Il essuya mes larmes et n'a pas eu à redoubler mais a réussi son bac avec mention et a été le seul à êtyre accepté dans une école prépa prestigieuse et de grande renommée de Paris.
Ce qui est bien en France, c'est que c'est un pays de droit ça je le dis en passant.

J'ai oublié de mentionner qu'au cours de ce parcours difficile, nous avons eu affaire à beaucoup de gens sévères, bornés, peu tolérants parfois mais aussi à certains charmants qui prenaient la peine de venir vers lui pour le conforter et lui dire de ne pas s'inquiéter , qu'il était juste différent sortait du lot comme certains grands.

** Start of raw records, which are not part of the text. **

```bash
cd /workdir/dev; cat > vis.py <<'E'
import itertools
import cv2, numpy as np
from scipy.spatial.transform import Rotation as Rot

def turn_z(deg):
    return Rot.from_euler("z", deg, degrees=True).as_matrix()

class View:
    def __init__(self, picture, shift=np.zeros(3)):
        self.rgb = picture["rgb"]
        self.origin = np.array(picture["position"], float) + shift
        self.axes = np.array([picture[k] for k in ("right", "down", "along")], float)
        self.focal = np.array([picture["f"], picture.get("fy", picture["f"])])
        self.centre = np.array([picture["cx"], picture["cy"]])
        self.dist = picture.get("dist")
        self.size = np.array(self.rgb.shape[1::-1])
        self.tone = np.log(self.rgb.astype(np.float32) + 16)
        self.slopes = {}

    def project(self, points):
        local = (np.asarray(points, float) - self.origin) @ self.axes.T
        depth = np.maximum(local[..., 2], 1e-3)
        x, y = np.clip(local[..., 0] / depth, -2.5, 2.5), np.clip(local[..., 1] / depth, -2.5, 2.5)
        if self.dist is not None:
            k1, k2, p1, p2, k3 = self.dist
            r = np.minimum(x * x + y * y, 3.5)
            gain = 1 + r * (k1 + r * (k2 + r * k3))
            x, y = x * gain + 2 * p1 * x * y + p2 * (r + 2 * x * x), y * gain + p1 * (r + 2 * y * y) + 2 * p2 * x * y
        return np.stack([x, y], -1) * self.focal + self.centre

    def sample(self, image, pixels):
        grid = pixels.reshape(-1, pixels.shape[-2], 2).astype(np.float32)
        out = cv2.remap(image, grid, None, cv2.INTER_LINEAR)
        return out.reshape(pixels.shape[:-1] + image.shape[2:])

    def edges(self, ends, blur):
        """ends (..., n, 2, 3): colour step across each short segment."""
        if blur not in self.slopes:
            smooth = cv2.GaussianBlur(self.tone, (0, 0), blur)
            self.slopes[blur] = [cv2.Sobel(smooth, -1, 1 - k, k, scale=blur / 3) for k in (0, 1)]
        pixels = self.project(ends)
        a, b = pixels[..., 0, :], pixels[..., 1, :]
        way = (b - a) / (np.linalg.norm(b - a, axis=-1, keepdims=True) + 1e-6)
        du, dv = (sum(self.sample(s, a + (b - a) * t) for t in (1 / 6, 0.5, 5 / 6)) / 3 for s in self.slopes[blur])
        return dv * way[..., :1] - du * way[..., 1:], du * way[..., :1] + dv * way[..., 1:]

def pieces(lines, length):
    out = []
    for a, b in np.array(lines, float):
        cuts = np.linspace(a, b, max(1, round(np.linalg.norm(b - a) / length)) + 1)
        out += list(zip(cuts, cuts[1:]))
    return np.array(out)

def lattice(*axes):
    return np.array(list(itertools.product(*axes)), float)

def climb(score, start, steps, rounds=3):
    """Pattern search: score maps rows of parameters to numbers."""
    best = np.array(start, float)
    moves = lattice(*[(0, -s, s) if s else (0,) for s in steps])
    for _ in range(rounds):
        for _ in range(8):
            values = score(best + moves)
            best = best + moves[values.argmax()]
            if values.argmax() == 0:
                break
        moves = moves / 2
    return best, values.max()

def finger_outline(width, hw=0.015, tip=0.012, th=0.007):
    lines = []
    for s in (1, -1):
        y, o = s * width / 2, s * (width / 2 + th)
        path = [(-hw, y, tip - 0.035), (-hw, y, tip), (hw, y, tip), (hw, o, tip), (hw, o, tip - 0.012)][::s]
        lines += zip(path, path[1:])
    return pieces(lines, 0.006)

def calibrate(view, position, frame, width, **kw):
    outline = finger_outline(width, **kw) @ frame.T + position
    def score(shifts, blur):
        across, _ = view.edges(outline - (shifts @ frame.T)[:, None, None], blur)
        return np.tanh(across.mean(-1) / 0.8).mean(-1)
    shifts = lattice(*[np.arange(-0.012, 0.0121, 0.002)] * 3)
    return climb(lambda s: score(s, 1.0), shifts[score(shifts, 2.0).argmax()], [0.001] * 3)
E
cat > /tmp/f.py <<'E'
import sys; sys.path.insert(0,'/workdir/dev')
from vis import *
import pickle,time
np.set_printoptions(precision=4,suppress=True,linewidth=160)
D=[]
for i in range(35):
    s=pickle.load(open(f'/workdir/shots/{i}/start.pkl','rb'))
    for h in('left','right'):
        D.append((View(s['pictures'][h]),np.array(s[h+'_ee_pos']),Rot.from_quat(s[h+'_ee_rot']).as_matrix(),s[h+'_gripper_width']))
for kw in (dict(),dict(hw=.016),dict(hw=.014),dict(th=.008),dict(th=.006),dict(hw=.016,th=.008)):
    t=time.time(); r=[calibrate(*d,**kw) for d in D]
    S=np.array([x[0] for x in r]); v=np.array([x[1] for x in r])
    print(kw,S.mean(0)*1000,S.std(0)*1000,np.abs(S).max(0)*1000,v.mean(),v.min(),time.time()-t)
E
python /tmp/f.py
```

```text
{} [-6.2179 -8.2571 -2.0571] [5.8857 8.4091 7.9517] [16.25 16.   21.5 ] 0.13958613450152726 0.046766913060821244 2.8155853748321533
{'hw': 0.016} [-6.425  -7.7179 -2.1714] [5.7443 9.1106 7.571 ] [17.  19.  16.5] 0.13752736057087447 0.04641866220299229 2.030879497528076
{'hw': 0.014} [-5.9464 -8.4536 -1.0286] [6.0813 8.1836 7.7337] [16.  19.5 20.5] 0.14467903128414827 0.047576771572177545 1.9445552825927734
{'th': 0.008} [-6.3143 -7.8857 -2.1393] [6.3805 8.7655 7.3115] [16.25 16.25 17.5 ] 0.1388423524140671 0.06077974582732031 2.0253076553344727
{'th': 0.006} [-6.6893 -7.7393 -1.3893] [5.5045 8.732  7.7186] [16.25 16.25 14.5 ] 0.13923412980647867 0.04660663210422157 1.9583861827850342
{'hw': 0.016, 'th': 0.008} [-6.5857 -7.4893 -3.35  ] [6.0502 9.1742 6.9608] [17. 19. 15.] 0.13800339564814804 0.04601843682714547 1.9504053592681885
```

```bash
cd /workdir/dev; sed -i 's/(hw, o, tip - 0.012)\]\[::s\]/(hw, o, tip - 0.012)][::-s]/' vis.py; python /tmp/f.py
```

Tout comme le jour où son professeur de math m'a appelé chez moi pour me dire qu'il venait en visite voir la chambre de mon fils et le cadre où il vivait.Il m'a prié de ne rien ranger, rien toucher devant mon hésitation à lui montrersa chambre malrangée, les livres par terre, le désordre et tout le reste.
Il était aux anges devant cette vision qui semblait le réjouir à ma grande gêne.
Il a rapporté et jusqu'à cette année d'ailleurs qu'il avait affaire à un petit génie de l'ordre de Einstein et de Rousseau.Il rayonnait de plaisir et lui prédisait un grand avenir .Il riait même de mes peurs et de mon anxiété. Il me supplia de laisser mon fils à son rythme sinon il se perdait.

Nous avons grandement pataugé avec ces difficultés et nous avons même été amené à le prendre en consultation spécialisée de psy, de calligraphe , de pédiatre mais sans grand apport, on nous sortait à chaque fois mais estimez vous heureux qu'il soit bon juste quelques exercices et application et moins d'entêtement et de gâterie et son écriture s'arrangera jusqu'à cette année où la boucle s'est fermée et où nous avons enfin la confirmation que mon fils souffre d'un mal suspecté mais non confirmé appelé agréablement pour moi sa mère et que j'aime à vous répéter tellement qu'il m'allége, me submergeet me comble: E.I.P
SOIT enfant intellectuellement précoce dont le QI dépasse les 150 , dont les facultés sont importantes, dont le comportement social laisse à désirer tant ils sont solitaires, renfermés, anxieux, mal dans leur peau, toujours avec des plus âgés et dont l'écriture est pénible ...
Depuis, je suis dans l'accalmie.
Pour tout cela,ce soir j'écris.
Tout comme l'indien de Greg, mon rond a aboutit à cette conclusion .
Depuis, mon sommeil est plus calme, mes insomnies apaisées.